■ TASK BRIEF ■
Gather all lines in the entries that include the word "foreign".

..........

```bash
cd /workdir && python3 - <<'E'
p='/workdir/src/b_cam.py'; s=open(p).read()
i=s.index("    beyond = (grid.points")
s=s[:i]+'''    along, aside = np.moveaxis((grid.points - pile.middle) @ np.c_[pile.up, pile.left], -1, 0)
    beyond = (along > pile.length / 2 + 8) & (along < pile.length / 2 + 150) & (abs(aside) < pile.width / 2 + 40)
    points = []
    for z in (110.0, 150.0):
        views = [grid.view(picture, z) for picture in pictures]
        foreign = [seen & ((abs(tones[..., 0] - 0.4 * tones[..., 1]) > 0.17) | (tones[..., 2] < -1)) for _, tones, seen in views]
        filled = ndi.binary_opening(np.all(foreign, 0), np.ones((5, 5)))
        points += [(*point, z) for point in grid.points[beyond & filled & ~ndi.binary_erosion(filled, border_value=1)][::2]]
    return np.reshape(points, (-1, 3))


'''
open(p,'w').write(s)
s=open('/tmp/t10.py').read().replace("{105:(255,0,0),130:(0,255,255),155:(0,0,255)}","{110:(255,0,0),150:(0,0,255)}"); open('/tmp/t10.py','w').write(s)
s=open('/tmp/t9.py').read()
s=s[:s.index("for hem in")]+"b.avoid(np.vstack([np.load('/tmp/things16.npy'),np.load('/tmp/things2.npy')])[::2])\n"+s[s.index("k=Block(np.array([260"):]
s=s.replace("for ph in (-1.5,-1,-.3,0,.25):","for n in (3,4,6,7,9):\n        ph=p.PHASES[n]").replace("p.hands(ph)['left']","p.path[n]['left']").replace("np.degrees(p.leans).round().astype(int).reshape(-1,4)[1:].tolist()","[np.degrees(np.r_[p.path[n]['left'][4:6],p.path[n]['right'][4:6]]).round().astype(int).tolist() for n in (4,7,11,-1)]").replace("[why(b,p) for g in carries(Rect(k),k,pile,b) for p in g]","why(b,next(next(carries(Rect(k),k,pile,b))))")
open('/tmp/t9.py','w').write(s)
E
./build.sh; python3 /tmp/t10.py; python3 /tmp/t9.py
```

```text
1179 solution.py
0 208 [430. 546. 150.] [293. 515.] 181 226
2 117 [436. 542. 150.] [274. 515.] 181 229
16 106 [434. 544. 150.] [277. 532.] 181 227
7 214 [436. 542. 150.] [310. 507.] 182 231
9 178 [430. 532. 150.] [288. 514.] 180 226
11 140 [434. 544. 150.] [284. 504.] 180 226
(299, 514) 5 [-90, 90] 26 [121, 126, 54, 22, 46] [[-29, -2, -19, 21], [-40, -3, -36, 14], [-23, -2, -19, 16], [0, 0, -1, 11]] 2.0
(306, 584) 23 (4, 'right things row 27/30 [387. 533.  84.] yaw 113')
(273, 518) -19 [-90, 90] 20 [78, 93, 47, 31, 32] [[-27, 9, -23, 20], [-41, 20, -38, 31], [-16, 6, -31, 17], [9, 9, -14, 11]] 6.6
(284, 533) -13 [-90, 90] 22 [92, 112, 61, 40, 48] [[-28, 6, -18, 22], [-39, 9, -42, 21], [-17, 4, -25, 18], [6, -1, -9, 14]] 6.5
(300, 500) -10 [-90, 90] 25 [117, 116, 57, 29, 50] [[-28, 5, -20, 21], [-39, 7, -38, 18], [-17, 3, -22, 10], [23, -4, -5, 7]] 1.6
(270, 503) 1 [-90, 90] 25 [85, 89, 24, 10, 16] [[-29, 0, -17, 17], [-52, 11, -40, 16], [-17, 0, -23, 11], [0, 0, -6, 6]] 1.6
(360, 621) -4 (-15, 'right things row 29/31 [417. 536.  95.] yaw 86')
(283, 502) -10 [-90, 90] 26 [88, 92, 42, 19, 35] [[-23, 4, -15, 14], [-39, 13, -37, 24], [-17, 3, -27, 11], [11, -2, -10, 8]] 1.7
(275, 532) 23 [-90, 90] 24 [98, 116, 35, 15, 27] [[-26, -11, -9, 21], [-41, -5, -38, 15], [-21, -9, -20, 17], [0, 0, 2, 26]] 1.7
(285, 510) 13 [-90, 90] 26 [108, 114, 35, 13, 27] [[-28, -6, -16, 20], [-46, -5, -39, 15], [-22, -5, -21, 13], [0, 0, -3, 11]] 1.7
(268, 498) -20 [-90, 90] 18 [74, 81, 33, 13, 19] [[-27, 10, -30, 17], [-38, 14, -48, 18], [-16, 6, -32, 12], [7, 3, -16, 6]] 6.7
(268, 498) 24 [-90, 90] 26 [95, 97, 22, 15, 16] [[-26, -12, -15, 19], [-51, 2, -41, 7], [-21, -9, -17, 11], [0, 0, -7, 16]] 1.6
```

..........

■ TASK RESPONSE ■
        foreign = [seen & ((abs(tones[..., 0] - 0.4 * tones[..., 1]) > 0.17) | (tones[..., 2] < -1)) for _, tones, seen in views]
        filled = ndi.binary_opening(np.all(foreign, 0), np.ones((5, 5)))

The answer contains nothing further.